Richard Strauss was "educated", at a time
when the concept had not yet been endowed with and negative connotations.
He had read "his Goethe" and read it again in Garmisch in later
years all the works of Goethe, though, interestingly, not the Farbenlehre,
a work he did not like.
In 1882 his school leaving certificate from Munichs Ludwigs
Gymnasium referred to his talent, interest and ability to grasp things quickly.
"Despite his exceptional musical activities, dedication has meant he
has achieved good results in language subjects and shown mature understanding
in his explanation of the classics. His knowledge of history is also worth
mentioning."
Late in life the classics and history were again the object of his interest
and attention. He studied the works of the historians Ranke and Burkhart,
thought about Christianity, a religion that he eyed critically and felt
detached from, and read Schopenhauer. His compositions testify to his literary
education.
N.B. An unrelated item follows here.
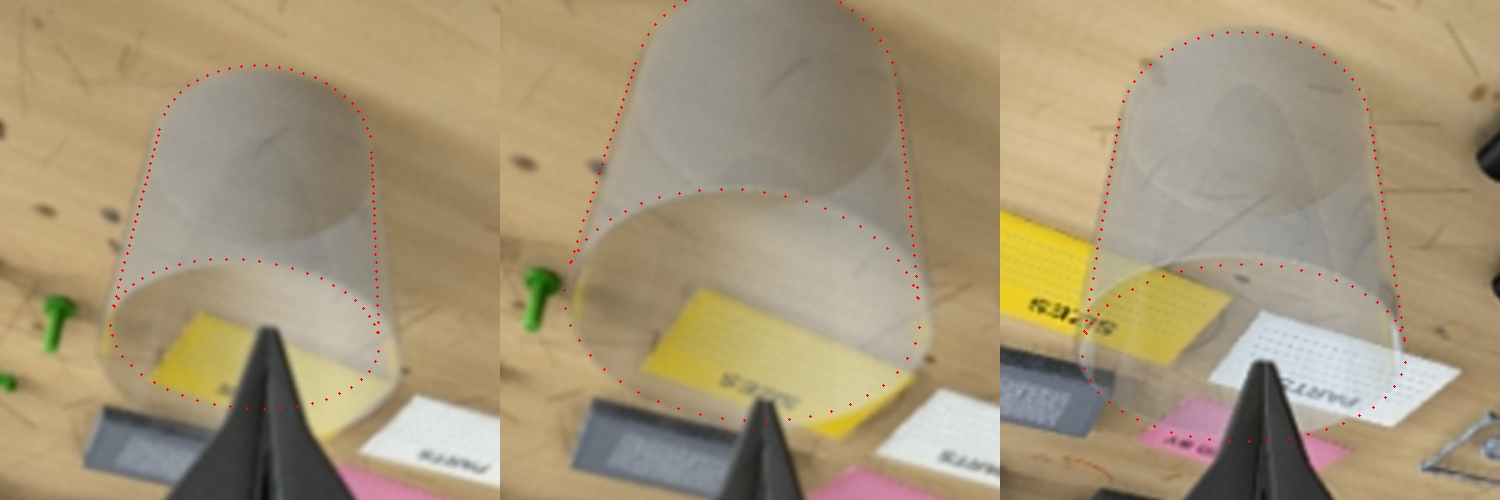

The symphonic poems are partly based on Shakespeare, Lenau, Nietzsche
and Cervantes, while his vocal works set poems by Schiller, Goethe, Rückert,
Uhland, Eichendorff, Hesse, Morgenstern and Herder as well as contemporaries
who have today faded into obscurity.
Strauss himself wrote or arranged the librettos for Guntram, Salome and
Intermezzo and for his librettists Strauss the composer was a demanding
and well-informed partner.
The composers grandson Richard recalls the high level of education
his grandfather expected and later generations struggled to reach: "Latin
and Greek are part of an educated European, said Grandpa, otherwise he is
only a second-class person. One was to read the philosophers, and Goethe
was to lie on the bedside table. Herder, Wieland, Homer and Sophocles were
to be studied in the original. Education, concentration, dedication."
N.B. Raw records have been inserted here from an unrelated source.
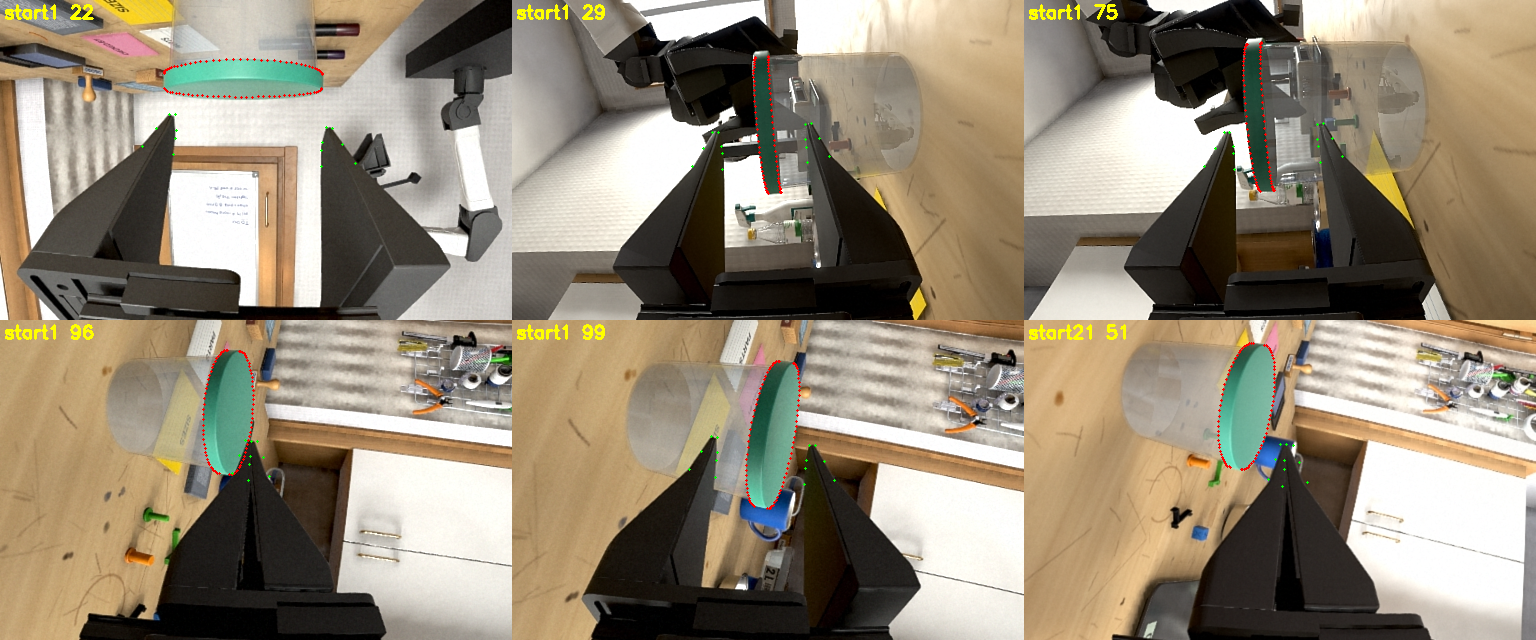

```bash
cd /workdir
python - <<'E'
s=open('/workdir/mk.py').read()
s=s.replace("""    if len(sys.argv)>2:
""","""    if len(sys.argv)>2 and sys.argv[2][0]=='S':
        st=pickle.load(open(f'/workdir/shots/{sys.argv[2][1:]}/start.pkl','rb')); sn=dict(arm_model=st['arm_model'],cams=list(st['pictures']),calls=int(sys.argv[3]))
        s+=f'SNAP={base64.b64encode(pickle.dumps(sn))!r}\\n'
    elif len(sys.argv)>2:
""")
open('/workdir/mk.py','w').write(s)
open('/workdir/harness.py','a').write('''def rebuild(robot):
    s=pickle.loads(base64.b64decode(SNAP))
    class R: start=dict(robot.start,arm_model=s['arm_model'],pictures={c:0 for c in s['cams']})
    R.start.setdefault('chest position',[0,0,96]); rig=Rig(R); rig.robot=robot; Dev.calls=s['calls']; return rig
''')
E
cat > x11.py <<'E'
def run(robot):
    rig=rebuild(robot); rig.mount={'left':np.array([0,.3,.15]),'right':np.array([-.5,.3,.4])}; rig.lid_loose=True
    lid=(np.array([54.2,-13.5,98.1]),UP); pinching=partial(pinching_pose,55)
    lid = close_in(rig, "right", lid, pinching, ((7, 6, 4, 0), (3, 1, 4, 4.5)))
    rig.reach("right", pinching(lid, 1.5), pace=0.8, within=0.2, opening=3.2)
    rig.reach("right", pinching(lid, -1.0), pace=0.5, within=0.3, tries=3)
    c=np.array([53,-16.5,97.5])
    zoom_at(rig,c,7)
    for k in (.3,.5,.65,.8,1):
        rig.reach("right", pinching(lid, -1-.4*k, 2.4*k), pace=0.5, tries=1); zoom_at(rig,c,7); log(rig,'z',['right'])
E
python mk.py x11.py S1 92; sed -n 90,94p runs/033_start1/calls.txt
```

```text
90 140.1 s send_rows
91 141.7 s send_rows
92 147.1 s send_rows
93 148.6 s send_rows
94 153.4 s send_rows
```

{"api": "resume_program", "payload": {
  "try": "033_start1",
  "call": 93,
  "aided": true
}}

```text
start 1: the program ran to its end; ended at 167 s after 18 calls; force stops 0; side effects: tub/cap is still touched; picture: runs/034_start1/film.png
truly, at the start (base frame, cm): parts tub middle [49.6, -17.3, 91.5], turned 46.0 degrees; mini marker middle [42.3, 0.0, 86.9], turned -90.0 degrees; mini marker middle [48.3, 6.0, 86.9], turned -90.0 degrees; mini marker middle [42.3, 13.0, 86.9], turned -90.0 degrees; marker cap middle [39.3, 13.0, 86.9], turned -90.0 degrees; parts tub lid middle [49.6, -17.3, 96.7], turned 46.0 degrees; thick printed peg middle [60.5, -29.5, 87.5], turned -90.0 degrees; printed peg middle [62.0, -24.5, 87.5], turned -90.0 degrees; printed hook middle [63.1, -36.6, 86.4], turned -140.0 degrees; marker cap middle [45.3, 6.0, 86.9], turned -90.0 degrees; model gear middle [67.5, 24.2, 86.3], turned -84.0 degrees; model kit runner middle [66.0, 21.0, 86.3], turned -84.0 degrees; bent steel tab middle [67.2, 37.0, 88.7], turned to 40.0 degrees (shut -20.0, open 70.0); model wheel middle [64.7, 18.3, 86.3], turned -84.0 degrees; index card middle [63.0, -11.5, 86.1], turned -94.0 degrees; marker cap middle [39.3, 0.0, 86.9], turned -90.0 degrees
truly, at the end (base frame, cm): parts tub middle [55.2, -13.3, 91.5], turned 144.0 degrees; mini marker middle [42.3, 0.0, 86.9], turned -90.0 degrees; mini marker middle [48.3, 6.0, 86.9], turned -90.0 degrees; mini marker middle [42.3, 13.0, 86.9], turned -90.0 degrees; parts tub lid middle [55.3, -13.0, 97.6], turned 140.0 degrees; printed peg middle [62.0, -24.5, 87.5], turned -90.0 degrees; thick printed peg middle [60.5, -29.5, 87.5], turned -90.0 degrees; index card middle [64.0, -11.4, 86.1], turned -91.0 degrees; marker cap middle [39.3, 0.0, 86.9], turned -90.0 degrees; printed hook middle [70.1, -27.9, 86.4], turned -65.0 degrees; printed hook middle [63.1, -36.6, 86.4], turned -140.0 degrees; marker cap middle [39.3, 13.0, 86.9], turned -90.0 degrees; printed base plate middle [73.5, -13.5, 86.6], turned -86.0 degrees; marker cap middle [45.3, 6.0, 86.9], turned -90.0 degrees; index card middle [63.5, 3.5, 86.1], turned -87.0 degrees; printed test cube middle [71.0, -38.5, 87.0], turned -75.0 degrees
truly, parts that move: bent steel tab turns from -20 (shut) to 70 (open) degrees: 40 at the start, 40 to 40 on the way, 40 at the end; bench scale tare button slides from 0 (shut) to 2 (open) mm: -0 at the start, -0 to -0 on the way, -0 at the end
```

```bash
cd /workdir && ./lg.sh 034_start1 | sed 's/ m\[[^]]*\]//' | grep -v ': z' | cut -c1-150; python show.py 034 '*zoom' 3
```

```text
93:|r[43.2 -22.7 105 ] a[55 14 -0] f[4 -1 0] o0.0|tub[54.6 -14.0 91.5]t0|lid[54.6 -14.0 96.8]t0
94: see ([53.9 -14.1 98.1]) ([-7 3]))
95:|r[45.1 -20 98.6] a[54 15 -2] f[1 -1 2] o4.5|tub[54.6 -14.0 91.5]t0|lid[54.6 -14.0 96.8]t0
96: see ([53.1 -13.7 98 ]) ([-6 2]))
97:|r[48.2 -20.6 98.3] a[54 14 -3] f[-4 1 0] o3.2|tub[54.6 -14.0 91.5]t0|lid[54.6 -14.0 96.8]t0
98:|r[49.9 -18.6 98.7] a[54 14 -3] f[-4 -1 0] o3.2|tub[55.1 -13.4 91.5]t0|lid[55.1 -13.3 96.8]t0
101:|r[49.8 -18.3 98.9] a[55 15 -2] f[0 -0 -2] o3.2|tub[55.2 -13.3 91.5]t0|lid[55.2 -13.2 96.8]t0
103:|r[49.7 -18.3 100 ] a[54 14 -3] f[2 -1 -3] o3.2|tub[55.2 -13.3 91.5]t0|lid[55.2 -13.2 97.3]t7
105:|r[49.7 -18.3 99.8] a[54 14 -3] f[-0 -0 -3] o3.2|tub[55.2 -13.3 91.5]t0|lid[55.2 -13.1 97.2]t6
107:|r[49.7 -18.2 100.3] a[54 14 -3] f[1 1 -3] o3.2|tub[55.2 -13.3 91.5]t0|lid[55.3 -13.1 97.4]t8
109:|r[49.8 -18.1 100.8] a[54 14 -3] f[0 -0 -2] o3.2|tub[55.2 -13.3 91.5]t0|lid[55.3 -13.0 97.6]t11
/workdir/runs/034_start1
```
Strauss sought to deny the horrible reality of World War II and he escaped
to the comfort of reading. To Clemens Krauss at the end of 1944 he writes,
"Im pottering towards the inevitable old age myself, and waste
my time on Plutarch and Ranke, on Shakespeare and Nestroy, and keep reading
the most obscure Wagner texts."
In later years Richard Strauss described himself as "the Greek German".
The composers classical education complemented his German sense of
identity, something that had nothing at all in common with the barbarity
of the Nazi era Strauss personally experienced.